Until the Enlightenment, the gospel narratives of the life of Jesus were considered by the majority of Bible scholars to be accurate records of his supernatural person and work. However, in the eighteenth and nineteenth centuries historical-critical scholarship concluded that the Jesus of the gospels was not the Jesus of actual history. The gospel viewpoint became suspect due to the understanding that non-eyewitnesses turned the mundane Jesus of space-time history who preached a political kingdom initiated by the faithful into the supra-mundane Christ of faith who preached an apocalyptic kingdom initiated by a catclysmic act of God.

The skepticism of this movement produced reactions within the liberal and conservative branches of Christianity known as the First Quest of the historical Jesus. The liberals reacted by trying to rationally explain the miraculous aspects of the gospels by way of outright fraud, or pre-scientific explanations of natural occurences; whereas, the conservatives reaffirmed the plausibility of the supernatural face-value reading of the gospels.

The Life of Jesus Critically Examined by the alienated Tubingen University professor David Friedrich Strauss (1808-1874) is a classic must-read monument to critical skepticism. His main thesis denies the historicity of all supernatural elements in the gospels assigning their creation to mythological speculation between the death of Jesus and the writing of the gospels by second-generation believers.

Strauss uses a dialectical method pitting the opposites of mutually destructive rationalism and supernaturalism against each other. By way of minute observation of the texts, the implausibility of each approach is ably demonstrated by Strauss' razor-sharp analysis. He goes on to salvage what remains by applying a positive mythological template. This synthesis moves the narratives from crass history into the realm of idealism by focusing on the timeless truths conveyed in the stories of the life of Jesus.

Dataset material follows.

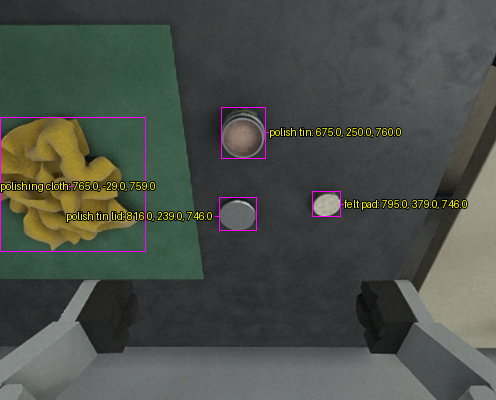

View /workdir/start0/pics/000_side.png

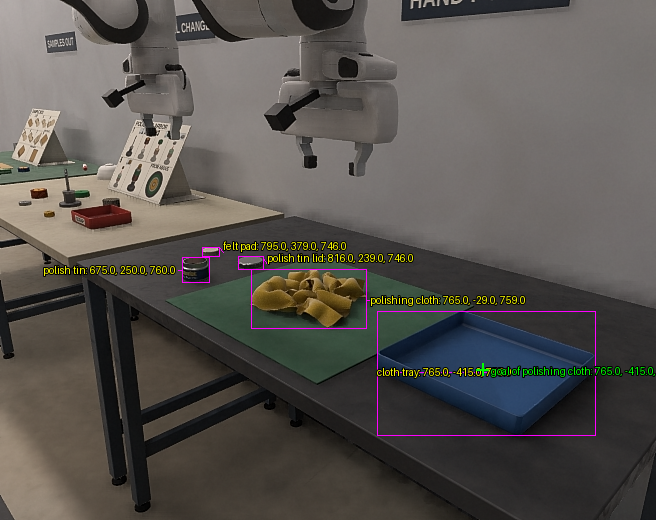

Strauss presented negative and positive criteria by which the gospel narratives could be determined to b e unhistorical and mythical. Negatively, an event could not have taken place historically if the normal cause-and-effect chain of events is violated by supernatural intervention, and if the account has internal inconsistencies and/or contradicted by parallel accounts. Positively, an event is legendary or fictional if it appears on poetic or lofty form, and if the account reflects preconceived notions of how and what should have happened based upon a new interpretive understanding of the Old Testament applied to the person and work of Jesus. When Jesus was understood to be the prophesied messiah, Strauss believed the originators of oral tradition and subsequent redactors of the New Testament would present legends of various kinds surpassing the miracles of former leaders and events, along with similar reworked vignettes from pagan and religious mythology just to raise the new religion to a par-of-equality with the dominant religious personages and expressions of the day from Greece, Persia, and Egypt.

An example of Strauss' dialectic can be found in the transfiguration of Jesus found in the gospels of Matthew, Mark, and Luke, but excluded from John. In this eight verse account, Jesus takes Peter, James, and John to the top of a mountain wherein Jesus ". . .was transfigured before them. His face shone like the sun, and His clothes became as white as the light. And behold, Moses and Elijah appeared to them, talking with Him. . . .Behold a bright cloud overshadowed them; and suddenly a voice came out of the cloud saying, 'This is My beloved Son, in whom I am well pleased. Hear Him!'" (Matthew 17:2-3, 5 NKJV).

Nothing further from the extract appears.